The structure of the simulation cell of 1 unit cell of FeSe on a ${\mathrm{SrTiO}}_3$ substrate, with site designations as used in this paper. The marked interlayer distances are defined as $d_S=z_{\text{Fe}}-z_{\text{Ti}}$ and $d_X=z_{\text{Se}}-z_{\text{Ti}}$, where $z_i$ are the $z$ coordinate of the atom.

Figure 2

Calculated Fermi surfaces of (a) 1UC FeSe and (b) 1FeSeSTO, the difference is at the corner $M$ point. The electronic band structures and projected densities of states (pDOS) are shown for (c) 1FeSeSTO, (d) 1UC FeSe, and (e) STO. The valence band maximum of STO has been aligned with the two Fermi levels in (c) and (d), which is very near where the STO bands lie in (c). The bands of 1FeSeSTO are simply a overlay of those of the two parts, reflecting only how they align across the interface. The red arrows indicate the Fermi surfaces arising from the O1 interface band.

Figure 3

(a) Color plot of the difference density FeSeSTO $-$ (FeSe + STO), in ${10}^{-3}$ atomic units, with FeSe lying at the bottom. The color scale is at the left. (b) Atomic positions in the (110) plane shown in (a). The surface Se atom does not lie in this plane. The differences are rather small (see text) but the rearrangement of charge on the Re atom at the bottom is evident.

Figure 4

Atom projected densities of states (pDOS) of (a) the interface Ti1 and O1 ions, and (b) the bottom surface Ti3 and O5 ions of 1FeSeSTO in $z$-polarized LO mode. “up” refers to O ions moving toward the FeSe layer and cations moving oppositely; “dn” refers to displacement in the opposite direction. The pDOS for the undisplaced (reference) position are filled in.

Figure 5

Band structures for the frozen $\mathrm{LO}(\widehat{z}$) phonon: (a) up, (b) reference undisplaced, and (c) dn displacements, see text. Red circles indicate strong Ti1 character, while blue circles represent strong O1 character of the band. In all cases the Fermi level is pinned by the Fe $d$ bands, but some changes are nonmonotonic (viz. the O $p$ bands).

Figure 6

Difference density (in ${10}^{-3}$ a.u.) in 101 plane containing (a) the Fe-Se2-Fe chain, and (b) the Se1-Fe-Se1 chain.

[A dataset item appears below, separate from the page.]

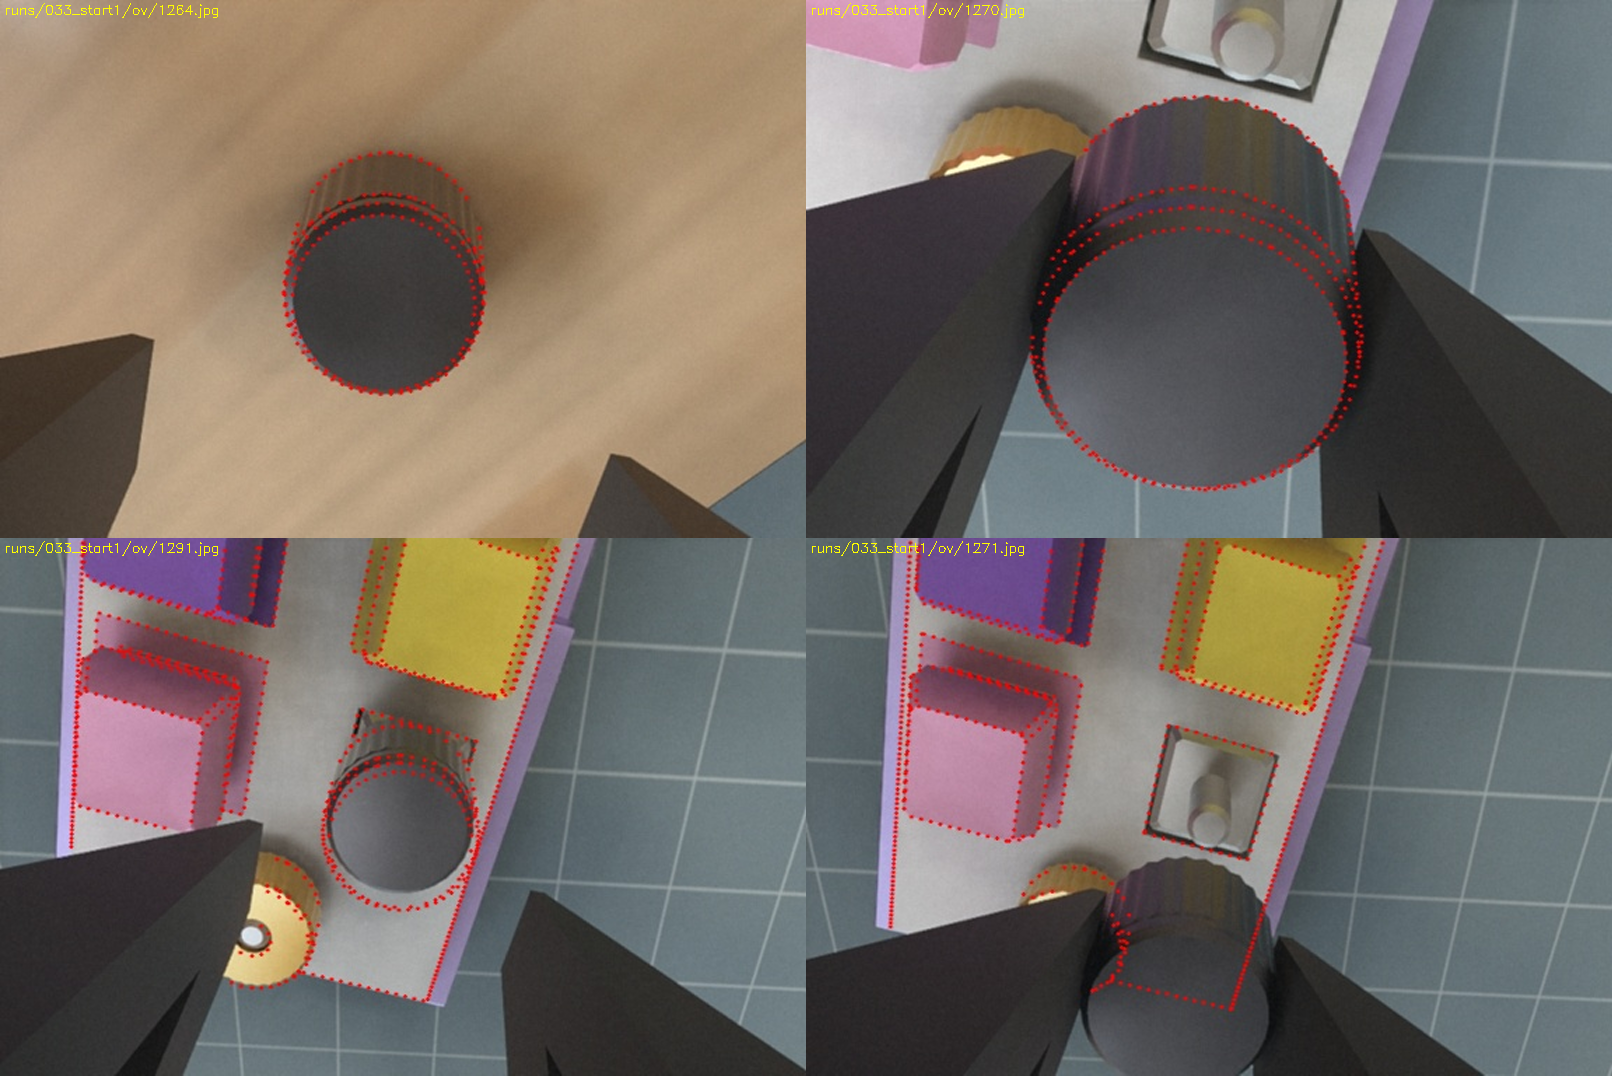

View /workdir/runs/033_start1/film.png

For the orbital re-occupation on Fe, see text.

Figure 7

Bands edges for Fe and Ti bands at $\mathrm{\Gamma }$ point, and O bands at the $M$ point, for VCA nuclear charge equal to 22.00, 22.05, and 22.10.

Figure 8

Difference density, in ${10}^{-3}$ a.u., of $\rho$(1FeSeSTO) minus cells with Se replaced by a fraction $x$ of S or Te, $x=0.5$ and 1.0, as noted. The horizontal black separating line denotes where the color scale has been changed, because the differences are so much larger in the lower subpanels. Left color scale on the left is for upper subpanels, the one on the right is for the lower subpanels containing the Fe-$X$ chain.

Figure 9

(a) Orbital occupation differences, in ${10}^{-3}$, versus a normalized mean electropositivity difference $x$, supposing $x=-1$ for S, 0 for Se, and +1 for Te, and (b) the net change of charge in all Fe $d$ orbitals.  The nonlinearities are discussed in the text.

Figure 10

Bands of (a) 1FeSeSTO and (b) for a 25% K overlayer 1FeSeSTO. The Fermi level (set to zero in each figure) increases by 0.2 eV, just enough to fill the hole bands at $\mathrm{\Gamma }$.